I dabble in street art. I do paintings on large pieces of plywood that I scavenge from construction-site dumpsters. I display some of these at the community gardens I manage in New Brunswick, NJ. Using long, star-bit screws to make them hard to remove, I fasten others to abandoned buildings in the city. Sometimes other males spray paint over, or find ways to dislodge, these. But some works have long remained, undamaged, where I posted them. One has been plainly visible alongside a busy intersection for five years. By now, tens of thousands of people must have seen it. Unless you’re texting while you wait at the traffic light, it’s hard to miss.
My wife and I eat dinner on our front porch at twilight during the summer. For nearly a year, in order to provoke/promote discussion, I’ve displayed this 36’’ x 40” (photo-truncated) painting on the porch railing, which is about six feet from the sidewalk.
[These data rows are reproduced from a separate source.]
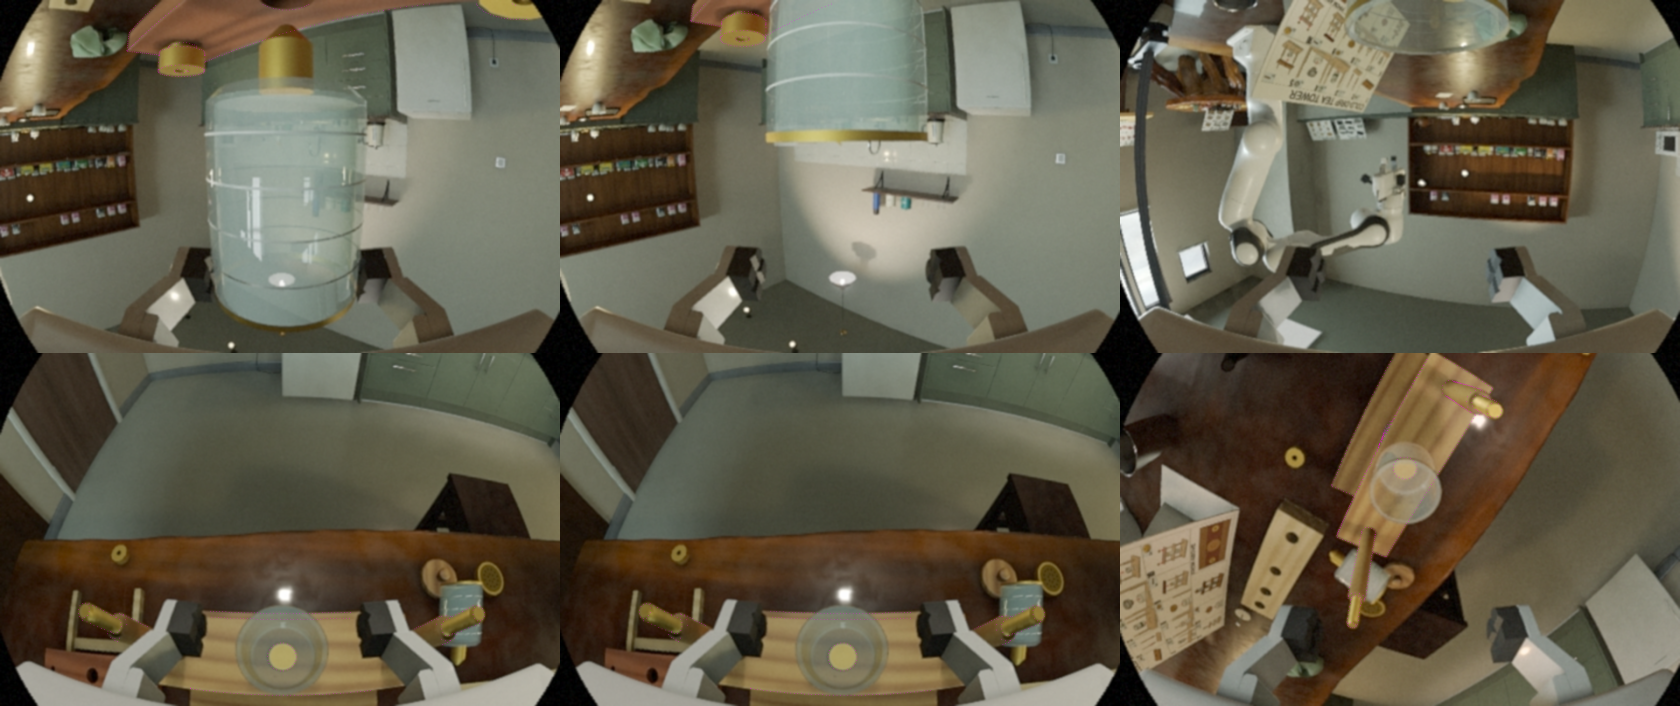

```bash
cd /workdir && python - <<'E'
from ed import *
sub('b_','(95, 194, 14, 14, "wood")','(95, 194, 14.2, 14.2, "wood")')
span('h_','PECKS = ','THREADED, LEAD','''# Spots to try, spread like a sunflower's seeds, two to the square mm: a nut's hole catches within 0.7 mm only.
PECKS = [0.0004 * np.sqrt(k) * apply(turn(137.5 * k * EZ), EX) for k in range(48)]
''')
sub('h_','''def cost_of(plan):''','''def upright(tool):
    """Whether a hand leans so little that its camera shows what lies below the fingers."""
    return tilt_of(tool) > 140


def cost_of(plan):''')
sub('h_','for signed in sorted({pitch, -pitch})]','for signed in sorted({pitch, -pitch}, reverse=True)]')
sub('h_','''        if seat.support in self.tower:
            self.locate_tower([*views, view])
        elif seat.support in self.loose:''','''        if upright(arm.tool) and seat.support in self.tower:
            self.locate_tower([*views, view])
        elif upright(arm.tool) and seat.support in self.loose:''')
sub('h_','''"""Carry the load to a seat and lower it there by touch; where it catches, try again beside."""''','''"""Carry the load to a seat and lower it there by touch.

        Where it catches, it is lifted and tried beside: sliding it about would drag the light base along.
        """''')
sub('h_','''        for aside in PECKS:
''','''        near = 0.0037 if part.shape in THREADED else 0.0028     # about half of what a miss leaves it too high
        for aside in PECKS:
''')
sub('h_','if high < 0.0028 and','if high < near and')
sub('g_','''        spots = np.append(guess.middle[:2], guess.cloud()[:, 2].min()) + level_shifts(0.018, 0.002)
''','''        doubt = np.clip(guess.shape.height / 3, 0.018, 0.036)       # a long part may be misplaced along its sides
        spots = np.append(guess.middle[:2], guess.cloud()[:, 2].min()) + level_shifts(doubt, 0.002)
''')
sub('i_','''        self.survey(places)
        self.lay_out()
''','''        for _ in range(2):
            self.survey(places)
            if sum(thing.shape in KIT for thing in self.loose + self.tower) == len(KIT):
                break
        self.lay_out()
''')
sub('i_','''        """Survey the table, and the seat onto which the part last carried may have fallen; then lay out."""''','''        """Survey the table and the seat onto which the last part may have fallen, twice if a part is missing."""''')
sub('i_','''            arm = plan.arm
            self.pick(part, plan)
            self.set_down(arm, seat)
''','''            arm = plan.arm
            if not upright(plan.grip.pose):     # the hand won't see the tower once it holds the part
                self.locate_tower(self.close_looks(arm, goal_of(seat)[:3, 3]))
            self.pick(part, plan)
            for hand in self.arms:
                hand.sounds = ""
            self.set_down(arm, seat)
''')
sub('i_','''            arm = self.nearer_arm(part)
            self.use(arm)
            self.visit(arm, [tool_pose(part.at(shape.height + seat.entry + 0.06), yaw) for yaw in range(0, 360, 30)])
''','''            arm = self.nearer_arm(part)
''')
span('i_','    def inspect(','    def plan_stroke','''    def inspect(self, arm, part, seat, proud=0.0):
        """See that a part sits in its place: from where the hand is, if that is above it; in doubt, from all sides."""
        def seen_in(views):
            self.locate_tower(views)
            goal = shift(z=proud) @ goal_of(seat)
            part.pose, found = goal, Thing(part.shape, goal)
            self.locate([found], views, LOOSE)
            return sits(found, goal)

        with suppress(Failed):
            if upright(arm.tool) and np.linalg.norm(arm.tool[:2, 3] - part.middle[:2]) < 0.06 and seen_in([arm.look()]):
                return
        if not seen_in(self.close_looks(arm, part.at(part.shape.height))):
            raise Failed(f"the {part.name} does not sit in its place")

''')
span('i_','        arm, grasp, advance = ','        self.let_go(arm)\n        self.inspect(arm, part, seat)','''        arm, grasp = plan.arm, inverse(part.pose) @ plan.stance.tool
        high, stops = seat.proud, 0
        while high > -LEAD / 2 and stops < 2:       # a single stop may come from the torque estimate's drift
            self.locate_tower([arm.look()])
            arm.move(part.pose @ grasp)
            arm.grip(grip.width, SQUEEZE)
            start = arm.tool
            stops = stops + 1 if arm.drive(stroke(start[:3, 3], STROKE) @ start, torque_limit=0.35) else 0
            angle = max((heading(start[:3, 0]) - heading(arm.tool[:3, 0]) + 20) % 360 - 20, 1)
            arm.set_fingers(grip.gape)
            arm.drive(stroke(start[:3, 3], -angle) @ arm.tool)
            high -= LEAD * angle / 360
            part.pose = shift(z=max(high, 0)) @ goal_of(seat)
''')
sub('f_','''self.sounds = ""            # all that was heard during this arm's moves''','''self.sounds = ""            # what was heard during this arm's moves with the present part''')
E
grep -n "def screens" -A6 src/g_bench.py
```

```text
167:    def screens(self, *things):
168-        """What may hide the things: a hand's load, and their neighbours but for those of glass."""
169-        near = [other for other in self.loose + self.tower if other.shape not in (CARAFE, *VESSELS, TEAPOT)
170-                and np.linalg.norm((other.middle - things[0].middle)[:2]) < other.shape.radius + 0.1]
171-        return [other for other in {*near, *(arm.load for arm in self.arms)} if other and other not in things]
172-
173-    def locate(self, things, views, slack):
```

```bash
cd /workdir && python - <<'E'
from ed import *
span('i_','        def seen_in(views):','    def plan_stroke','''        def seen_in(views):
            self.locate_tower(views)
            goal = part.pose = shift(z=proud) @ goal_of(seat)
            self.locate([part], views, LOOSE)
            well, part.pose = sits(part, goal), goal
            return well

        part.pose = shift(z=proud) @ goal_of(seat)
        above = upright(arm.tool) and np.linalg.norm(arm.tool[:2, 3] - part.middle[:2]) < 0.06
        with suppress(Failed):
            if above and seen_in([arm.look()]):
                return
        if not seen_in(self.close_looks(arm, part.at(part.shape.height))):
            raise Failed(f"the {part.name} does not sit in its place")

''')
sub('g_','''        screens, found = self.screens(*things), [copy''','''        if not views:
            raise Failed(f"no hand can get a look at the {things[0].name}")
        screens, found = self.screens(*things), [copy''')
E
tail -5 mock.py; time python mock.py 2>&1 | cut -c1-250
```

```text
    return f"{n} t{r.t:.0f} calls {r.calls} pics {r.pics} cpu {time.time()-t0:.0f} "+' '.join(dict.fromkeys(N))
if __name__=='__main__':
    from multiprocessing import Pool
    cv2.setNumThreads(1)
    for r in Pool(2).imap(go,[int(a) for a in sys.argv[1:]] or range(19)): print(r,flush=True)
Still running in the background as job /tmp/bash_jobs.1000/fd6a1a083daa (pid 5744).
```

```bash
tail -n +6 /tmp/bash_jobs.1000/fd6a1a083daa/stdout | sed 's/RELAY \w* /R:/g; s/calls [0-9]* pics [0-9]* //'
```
But perhaps because the vaunted shots have fallen flat on their faces, no one wants to engage me on this topic. I knew from Day 1 that, since the virus has a clearly identifiable and limited risk pattern, universal, experimental jabs made no sense. I want to understand why people supported—and why some still support—the shots. I also intend to remind people that they rashly blamed the unvaxxed for selfishly killing Grandma, and stridently demanded that tens of millions, like me, who declined to inject, lose our livelihoods and access to public places, etc. Before that, these same people had foolishly demanded that society be locked down, masked up and widely, repeatedly tested, using a very unreliable method.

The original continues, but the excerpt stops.